Science Links of the Week » Explorersweb

A passion for the natural world drives many of our adventures. And when we’re not out and about, we love discovering discoveries about the places we live and travel. Here are some of the best natural history links we found this week.

Hope for Galapagos penguins: More than ten years ago, biologist P. Dee Boersma drilled holes in lava in the Galapagos Islands. Boersma was trying to encourage Galapagos penguins to use small sediments as nests.

More and more endangered penguins used the lava pit to breed and raise their young. Conservationists now estimate that a quarter of endangered animals are juveniles. Nests and abundant fish allowed the species to flourish.

“I was pleasantly surprised because this is the best breeding we’ve seen in 12 years,” Boersma said.

Arctic evolution

Learning about the first animals on Earth: The fossil record indicates that the earliest animal life appeared 602 million years ago. Molecular studies place the date as much earlier, 850 million years ago. This discrepancy creates great uncertainties about how and where animals first evolved.

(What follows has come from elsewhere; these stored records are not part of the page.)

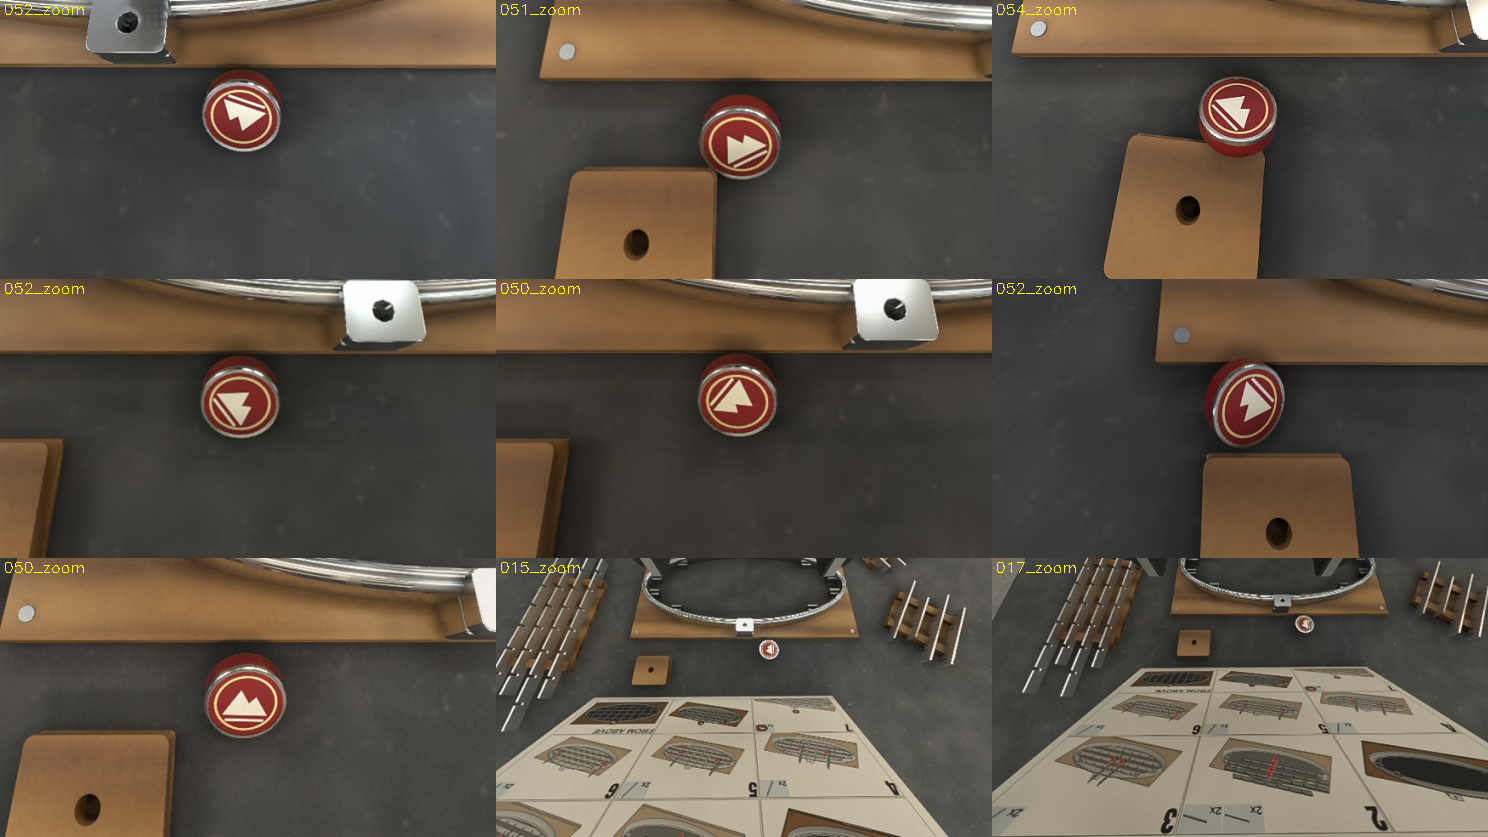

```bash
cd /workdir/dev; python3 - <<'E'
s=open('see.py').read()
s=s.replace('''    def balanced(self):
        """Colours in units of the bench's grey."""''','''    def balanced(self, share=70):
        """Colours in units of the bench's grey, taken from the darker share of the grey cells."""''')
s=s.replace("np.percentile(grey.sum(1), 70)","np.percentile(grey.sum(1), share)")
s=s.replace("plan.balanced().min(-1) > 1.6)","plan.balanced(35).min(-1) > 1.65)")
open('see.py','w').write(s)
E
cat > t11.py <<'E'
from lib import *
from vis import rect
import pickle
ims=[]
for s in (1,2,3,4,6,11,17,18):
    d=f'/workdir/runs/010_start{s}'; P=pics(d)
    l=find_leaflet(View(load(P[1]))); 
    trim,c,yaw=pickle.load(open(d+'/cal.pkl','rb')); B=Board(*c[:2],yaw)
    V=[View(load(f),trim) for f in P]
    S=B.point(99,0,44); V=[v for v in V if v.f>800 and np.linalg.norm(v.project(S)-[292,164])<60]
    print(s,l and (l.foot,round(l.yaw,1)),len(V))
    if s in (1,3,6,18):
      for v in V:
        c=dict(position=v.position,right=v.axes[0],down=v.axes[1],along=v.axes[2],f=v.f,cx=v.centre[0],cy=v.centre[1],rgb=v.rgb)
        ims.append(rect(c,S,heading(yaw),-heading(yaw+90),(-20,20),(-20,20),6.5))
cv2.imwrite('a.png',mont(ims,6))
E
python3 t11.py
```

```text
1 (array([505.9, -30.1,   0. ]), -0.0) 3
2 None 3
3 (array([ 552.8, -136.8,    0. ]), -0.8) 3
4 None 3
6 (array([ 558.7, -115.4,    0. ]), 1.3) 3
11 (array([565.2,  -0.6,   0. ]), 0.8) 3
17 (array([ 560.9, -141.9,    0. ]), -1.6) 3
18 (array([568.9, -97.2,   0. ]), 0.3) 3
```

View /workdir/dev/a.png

But regardless of time, it’s clear that animals have survived multiple global ice ages. Conditions were similar to marine habitats in present-day Antarctica and the Arctic. Researchers study these habitats to better understand how life evolved in these conditions.

“This work highlights how incredibly well-adapted some polar animals are to life in and around ice, and how much it can teach us about the evolution and survival of life in the past or even on other planets,” said Huw Griffiths. British Antarctic Survey explained.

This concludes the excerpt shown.